Living Between the Pages: Every Other Weekend Turns Memory Into Meaning on ‘Memories’

By Deon

Memories,” the second single from Every Other Weekend, feels less like a conventional indie release and more like an open window into a life paused, examined, and slowly reassembled. Fronted by singer-songwriter Chris Bull, formerly of Manchester indie-rock outfit City Reign, the track arrives heavy with context yet remarkably light on its feet. As part of the forthcoming debut album All Present and Inept—a project seven years in the making—“Memories” captures a moment of stillness amid upheaval. Bull’s return is not framed as a comeback in the loud, triumphant sense, but rather as a quiet reckoning with time, loss, and the narratives we carry forward. From the first listen, the song establishes an introspective tone, inviting the listener into a reflective space where the past is not romanticised, but carefully handled, like something fragile and irreplaceable.

What makes “Memories” particularly affecting is the emotional terrain from which it was written. The song emerged during a deeply turbulent chapter in Bull’s life: the death of his father, the dissolution of his first marriage, and the end of City Reign—all converging to leave him untethered and searching. Relocating back to London in 2018, Bull found himself living with his mother, retraining as a lawyer by day, and revisiting family photo albums by night. This contrast—between the rigid order of legal documents and the fluid emotional pull of old photographs—forms the conceptual backbone of the song. “Memories” doesn’t rush to make sense of grief; instead, it sits with it, allowing the listener to feel the push and pull between past and present. The track becomes a snapshot not only of Bull’s state of mind, but of the way memory functions as anchor and escape.

Sonically, “Memories” reflects this emotional duality with understated precision. The arrangement is measured and thoughtful, giving space for the lyrics to breathe without ever feeling sparse or unfinished. There’s a sense of restraint in the production that mirrors the song’s themes—nothing is overstated, nothing forced. Bull’s vocal delivery carries a worn-in honesty, the kind that doesn’t demand attention but quietly commands it. The music feels grounded in indie tradition while remaining emotionally contemporary, echoing the introspective songwriting lineage of British indie without leaning too heavily on nostalgia. This balance allows the song to feel personal yet universal, as if Bull is articulating thoughts many listeners have felt but never quite named.
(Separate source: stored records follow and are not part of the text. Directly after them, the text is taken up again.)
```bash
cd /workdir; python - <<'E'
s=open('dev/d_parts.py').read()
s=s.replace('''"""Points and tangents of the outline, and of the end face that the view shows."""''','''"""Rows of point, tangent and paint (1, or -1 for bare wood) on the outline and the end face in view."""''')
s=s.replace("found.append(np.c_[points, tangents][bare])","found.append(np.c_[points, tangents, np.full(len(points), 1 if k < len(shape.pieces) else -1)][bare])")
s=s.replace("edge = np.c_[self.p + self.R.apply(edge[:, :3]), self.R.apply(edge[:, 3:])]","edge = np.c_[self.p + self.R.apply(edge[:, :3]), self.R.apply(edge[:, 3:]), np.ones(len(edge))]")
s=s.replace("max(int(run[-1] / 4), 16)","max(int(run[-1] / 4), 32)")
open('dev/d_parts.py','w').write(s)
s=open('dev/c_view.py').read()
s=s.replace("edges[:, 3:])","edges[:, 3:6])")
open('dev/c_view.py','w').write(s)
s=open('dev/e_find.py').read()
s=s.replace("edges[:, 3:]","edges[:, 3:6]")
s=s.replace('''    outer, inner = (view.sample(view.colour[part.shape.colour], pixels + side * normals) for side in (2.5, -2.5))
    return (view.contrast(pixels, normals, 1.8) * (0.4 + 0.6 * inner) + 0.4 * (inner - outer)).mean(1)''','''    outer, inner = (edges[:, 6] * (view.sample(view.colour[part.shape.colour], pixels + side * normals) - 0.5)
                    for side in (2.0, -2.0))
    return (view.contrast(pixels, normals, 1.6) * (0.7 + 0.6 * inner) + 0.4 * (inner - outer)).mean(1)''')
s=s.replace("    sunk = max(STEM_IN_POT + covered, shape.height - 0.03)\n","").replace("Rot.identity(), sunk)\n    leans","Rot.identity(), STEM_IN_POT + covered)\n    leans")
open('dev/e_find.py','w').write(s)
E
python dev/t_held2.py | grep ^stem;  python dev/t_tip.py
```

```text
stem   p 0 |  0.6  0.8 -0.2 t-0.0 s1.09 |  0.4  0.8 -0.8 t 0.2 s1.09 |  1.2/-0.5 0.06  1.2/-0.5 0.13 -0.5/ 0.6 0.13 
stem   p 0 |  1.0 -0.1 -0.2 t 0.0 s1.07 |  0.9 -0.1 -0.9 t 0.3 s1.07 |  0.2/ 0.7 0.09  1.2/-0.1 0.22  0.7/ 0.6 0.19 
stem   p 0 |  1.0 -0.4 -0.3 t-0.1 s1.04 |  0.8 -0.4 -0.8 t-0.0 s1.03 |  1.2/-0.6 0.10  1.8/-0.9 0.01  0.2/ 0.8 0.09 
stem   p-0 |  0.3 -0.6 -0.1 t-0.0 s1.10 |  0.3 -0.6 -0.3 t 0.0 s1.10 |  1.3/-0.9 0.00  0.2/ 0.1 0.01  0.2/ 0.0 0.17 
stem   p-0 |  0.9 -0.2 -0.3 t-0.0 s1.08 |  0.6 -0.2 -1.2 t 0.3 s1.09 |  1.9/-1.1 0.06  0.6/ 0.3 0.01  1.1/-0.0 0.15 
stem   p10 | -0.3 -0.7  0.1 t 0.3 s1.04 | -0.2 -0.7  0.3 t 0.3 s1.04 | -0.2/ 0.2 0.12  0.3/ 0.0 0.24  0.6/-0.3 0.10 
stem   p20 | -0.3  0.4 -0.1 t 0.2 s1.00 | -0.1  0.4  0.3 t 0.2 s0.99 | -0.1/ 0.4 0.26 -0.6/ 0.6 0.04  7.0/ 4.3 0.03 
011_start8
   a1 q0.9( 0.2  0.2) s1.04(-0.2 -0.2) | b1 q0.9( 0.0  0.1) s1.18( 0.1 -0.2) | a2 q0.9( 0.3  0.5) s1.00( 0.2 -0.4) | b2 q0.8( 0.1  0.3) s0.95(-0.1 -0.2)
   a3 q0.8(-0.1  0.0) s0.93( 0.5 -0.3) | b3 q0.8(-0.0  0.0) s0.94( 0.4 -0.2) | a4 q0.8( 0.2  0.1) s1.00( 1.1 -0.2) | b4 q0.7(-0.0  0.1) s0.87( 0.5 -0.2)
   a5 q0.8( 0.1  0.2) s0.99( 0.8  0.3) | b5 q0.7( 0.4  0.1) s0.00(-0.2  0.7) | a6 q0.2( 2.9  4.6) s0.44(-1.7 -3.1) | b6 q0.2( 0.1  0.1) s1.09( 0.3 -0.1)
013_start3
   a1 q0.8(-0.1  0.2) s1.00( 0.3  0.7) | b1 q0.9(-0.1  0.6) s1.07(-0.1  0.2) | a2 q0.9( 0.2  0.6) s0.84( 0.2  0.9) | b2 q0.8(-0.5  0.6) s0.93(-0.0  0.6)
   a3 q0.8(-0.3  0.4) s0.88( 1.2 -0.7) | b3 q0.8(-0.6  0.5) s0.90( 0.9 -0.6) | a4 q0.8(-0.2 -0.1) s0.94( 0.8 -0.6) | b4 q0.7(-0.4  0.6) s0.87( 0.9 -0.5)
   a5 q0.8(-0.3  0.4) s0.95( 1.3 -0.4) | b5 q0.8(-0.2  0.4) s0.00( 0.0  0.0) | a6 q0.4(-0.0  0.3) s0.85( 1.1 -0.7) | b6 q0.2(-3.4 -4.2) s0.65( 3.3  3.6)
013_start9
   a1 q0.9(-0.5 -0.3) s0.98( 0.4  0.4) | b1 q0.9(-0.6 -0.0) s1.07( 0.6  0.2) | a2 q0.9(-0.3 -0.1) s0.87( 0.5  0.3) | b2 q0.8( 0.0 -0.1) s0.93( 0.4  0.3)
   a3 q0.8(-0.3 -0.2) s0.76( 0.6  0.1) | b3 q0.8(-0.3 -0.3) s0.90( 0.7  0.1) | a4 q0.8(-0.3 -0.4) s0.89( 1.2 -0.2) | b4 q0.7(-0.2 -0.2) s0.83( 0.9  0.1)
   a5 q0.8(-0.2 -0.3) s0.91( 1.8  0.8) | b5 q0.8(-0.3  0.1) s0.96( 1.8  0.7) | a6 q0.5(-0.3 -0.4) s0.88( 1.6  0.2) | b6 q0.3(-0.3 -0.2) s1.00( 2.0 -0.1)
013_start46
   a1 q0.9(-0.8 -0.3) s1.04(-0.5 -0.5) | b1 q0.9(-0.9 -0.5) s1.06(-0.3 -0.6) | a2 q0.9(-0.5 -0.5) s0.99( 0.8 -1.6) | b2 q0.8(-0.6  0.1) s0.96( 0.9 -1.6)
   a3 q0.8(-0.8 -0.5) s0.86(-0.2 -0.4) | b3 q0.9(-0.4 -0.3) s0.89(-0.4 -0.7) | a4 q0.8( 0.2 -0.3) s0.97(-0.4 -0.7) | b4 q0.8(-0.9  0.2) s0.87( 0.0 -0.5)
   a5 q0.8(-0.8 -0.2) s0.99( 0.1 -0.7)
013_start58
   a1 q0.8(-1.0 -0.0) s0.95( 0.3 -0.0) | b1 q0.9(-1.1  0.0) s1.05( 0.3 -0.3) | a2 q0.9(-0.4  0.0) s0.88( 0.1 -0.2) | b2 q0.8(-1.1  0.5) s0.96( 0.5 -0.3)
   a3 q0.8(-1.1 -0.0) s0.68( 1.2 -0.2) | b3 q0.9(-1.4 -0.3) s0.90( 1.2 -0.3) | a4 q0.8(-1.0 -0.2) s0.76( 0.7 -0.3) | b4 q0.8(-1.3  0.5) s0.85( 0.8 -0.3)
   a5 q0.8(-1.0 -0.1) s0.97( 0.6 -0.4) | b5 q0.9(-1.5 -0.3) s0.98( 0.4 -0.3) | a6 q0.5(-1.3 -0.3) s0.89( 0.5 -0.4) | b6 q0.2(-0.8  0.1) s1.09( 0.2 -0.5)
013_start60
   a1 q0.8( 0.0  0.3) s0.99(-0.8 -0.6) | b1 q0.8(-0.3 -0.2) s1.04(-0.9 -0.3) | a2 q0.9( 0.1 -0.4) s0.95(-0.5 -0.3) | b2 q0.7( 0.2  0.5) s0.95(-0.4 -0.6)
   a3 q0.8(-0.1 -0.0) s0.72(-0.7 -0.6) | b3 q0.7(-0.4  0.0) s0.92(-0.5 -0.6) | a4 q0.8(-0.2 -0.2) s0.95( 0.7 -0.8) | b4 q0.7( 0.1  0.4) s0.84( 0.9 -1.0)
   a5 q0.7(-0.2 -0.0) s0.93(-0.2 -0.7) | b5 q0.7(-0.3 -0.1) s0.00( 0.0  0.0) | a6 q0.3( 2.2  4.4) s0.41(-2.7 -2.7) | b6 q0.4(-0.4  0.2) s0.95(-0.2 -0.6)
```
On a broader level, “Memories” resonates because it subtly addresses how we construct our own truths in an era increasingly defined by noise, distortion, and competing narratives. Bull’s reflections on memory touch on a collective uncertainty about what we hold onto and why. In revisiting moments frozen in time, the song suggests that memory itself can be an act of resistance: a way of grounding oneself amid shifting realities. As the second release from All Present and Inept, “Memories” strengthens the sense that Every Other Weekend is less about reinvention and more about reconciliation—making peace with what has been lost, while finding clarity in what remains. It’s a track that lingers long after it ends, reminding us that sometimes the most powerful songs are the ones that simply tell the truth as it was lived.